Some kind of corrosion is eating away at the Duluth
Seaway port’s docks. The docks are those long
earth-filled metal rectangles where ships from around
the world tie up to load and unload. Those docks are
lined with sheets of steel, and the steel is rusting
away. Jim Sharrow is the Duluth
Seaway Port Authorities Facilities Manager.


“It’s corroding quickly – much faster than people expect
in fresh water. And our main concern is that we’ll lose
the integrity and the strength of the dock long before
expected, and have to do steel replacement at $1,500 or
more per lineal foot, much earlier than ever would have
been expected.”


Corrosion should be a slow process in Duluth’s cold
fresh water. But, Sharrow says, there’s evidence it’s
been happening remarkably quickly for about thirty years.


“What we seem to see here is corrosion that started in
the mid 1970s. We have steel that’s 100 years olds
that’s about as similarly corroded to steel that is 25
to 30 years old.”


It’s a big problem. There’s about thirteen miles of
steel walls lining docks in the harbor that serves
Duluth, Minnesota and Superior, Wisconsin. There’s half
again as many feet of wooden docks, held together with
steel pins. There’s corrosion on the legs of highway
bridges and the giant
steel ore docks that ship millions of tons of taconite
– a type of iron shipped to steel mills in Gary,
Indiana and Cleveland, Ohio.


“We characterize this as a 100-million dollar problem in
the harbor. It’s a huge problem, and what is so odd
about this is that we only see it happening in the
navigational area of the Duluth-Superior Harbor.”


The harbor links the St Louis River with Lake Superior.
Go a few miles up the river and there’s little corrosion
. So it doesn’t seem like the problem’s there. But, back
in the harbor, at the current rate of corrosion, Sharrow
says, the steel will fail quickly.


“I figure that in about 10 years at the current rate,
we will have to start replacing steel.”


“Particularly marginal operators could decide rather
than repair their docks it would be better for them to
go out of business, and we’re hoping that that isn’t
the case here.”


While the cause is a mystery, there’s no shortage of
theories. It could have something to do with stray
electrical voltage; water acidity; or the kinds of
steel manufactured in recent years. Chad Scott
discovered the corrosion in the late 1990’s. He’s an
engineer and a diver. Scott suspects
a micro-biological connection. He says there might be
something growing in small round pits that form on the
steel.


“We cleaned up the water. That’s the main thing –
that’s one of the main changes that’s happened since
the 70s, is we’ve cleaned up our water. We’ve cleaned
up our harbor, which is a good thing.

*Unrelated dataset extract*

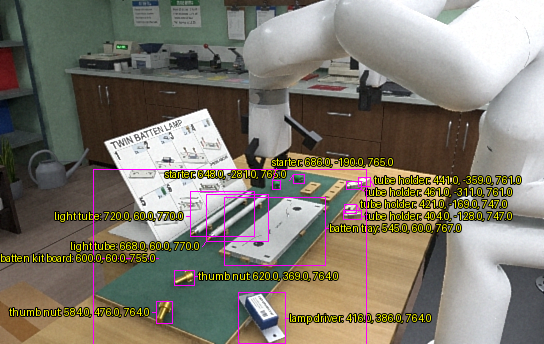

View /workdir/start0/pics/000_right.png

But, when we
cleaned things up we also induced more dissolved oxygen
and more sunlight can penetrate the water, which tends
to usually promote more growth – more marine
microbiology growth.”


A team of experts met in Duluth in September to share
ideas. They came from the U.S. Navy, The Army Corp of
Engineers, and Ohio State University. And they agreed
there’s something odd going on – possibly related to
microbes or water chemistry. They also recommend that
other Great Lakes ports take a closer look at their
underwater steel. Scott says they at least helped
narrow the focus.


“We have a large laundry list right now. We want to
narrow that down and try to decide what is the real
cause of this corrosion. And these experts, hopefully,
will be able to get us going on the right direction,
so we can start doing testing that will identify the
problem.”


With the experts recommendations in hand, port
officials are now planning a formal study. If they
do figure out the cause, then they’ve got to figure
out how to prevent it. They’re in a race with
something, and right now they don’t even know with
what.


For the Great Lakes Radio Consortium, I’m Bob Kelleher.